É uma coisa frágil, a esperança, e insidiosa. Cresce nos recantos escuros mesmo quando te prevines contra ela e a razão avisa o resto de ti contra os seus ardis. A sua habilidade para se alimentar de nada e inchar, mesmo quando a confinas, é devastadora. Faz parte da nossa natureza, aspirar ao melhor. Faz parte de nós, deixarmo-nos ir em sonhos e planos, batalhar mesmo contra as probabilidades. Faz parte de nós continuar a fazê-lo quando nos empurram. Não sabemos viver de outra forma, porque se abrissemos os olhos ao mundo sem esta centelha ilusória, talvez não quisessemos prosseguir.
 
Continua-se, pois. Assentamos os pés nos mais pequenos recessos, para trepar a escarpa, com os olhos no topo, ignorando de propósito que não resta nenhuma reentrância que ofereça apoio. Observamos como outros lá chegaram, e entre a impressão esmagadora de que os nosso caminho é infinitamente mais longo, talvez impossível, e a maldita esperança de um dia lá chegarmos, ignoramos o coração que pede para desistir, trepar outras montanhas mais fáceis, montanhas mais secretas, e sangramos as mãos na pedra, à vista de todos.

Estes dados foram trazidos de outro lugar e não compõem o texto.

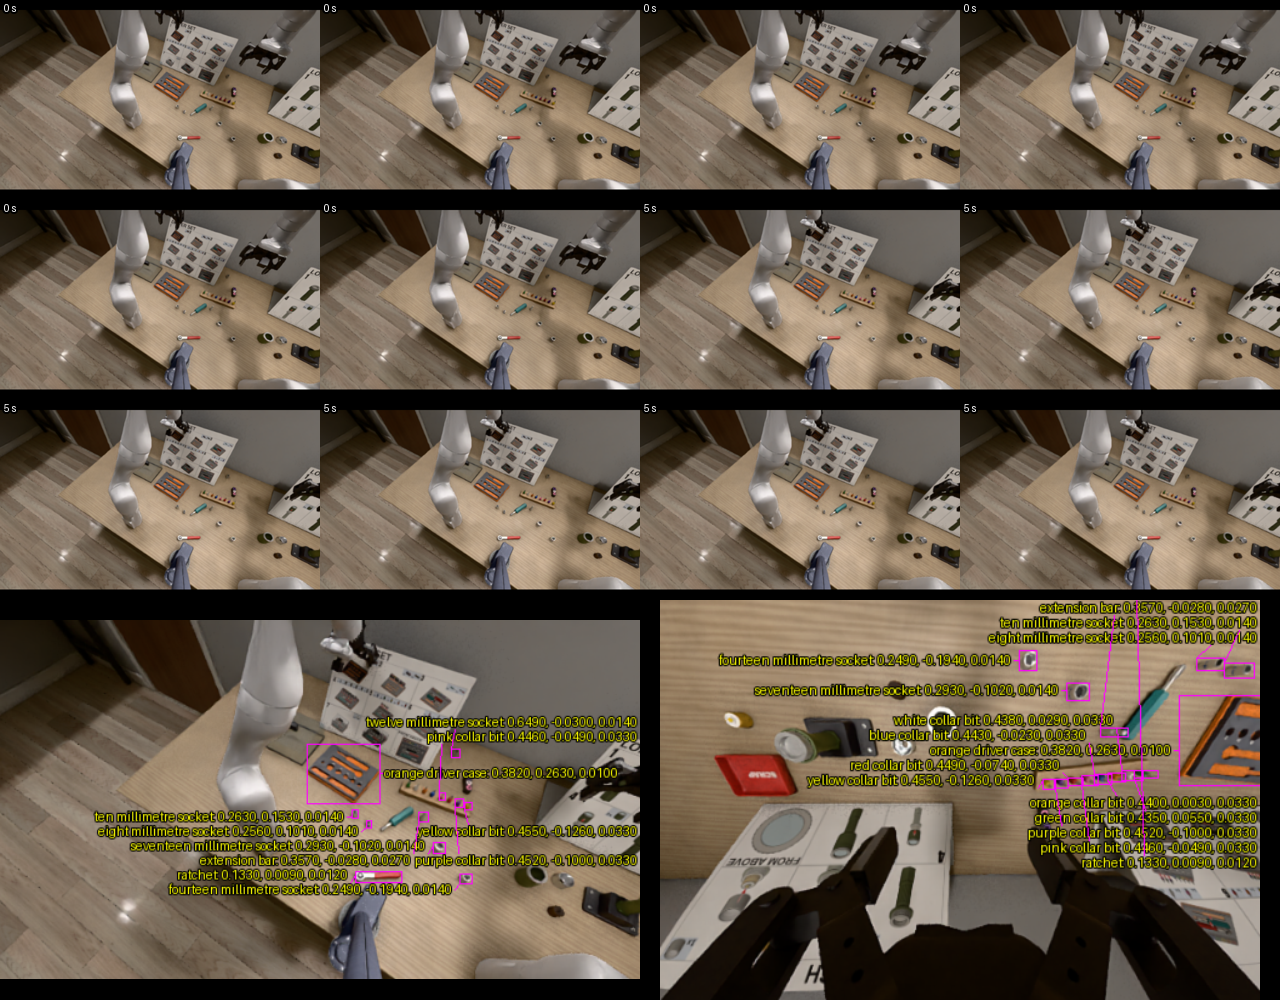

Está a ser assim o meu progresso... mentira. O meu retrocesso, enquanto escritora. A escrita é em si uma dolorosa escalada, a qual se acrescenta a outra, a de se ser finalmente lido. Nisto, remeto para este texto do Paulo M. Morais, por motivos que infelizmente conhecemos os dois. Não sei se me apetece seguir quando, como diz o Paulo, tenho à frente o abismo, um trambolhão montanha abaixo, ou, quando muito, uma estagnação dolorosa onde o vento ainda sopra frio. 

Por alguma razão está a maldita esperança no fundo da Caixa de Pandora - não um bem no fim de todos os males, mas, se calhar, o pior deles, o que te faz erguer os olhos para o sol, mesmo quando sabes, quando a razão te avisa, que te cegará.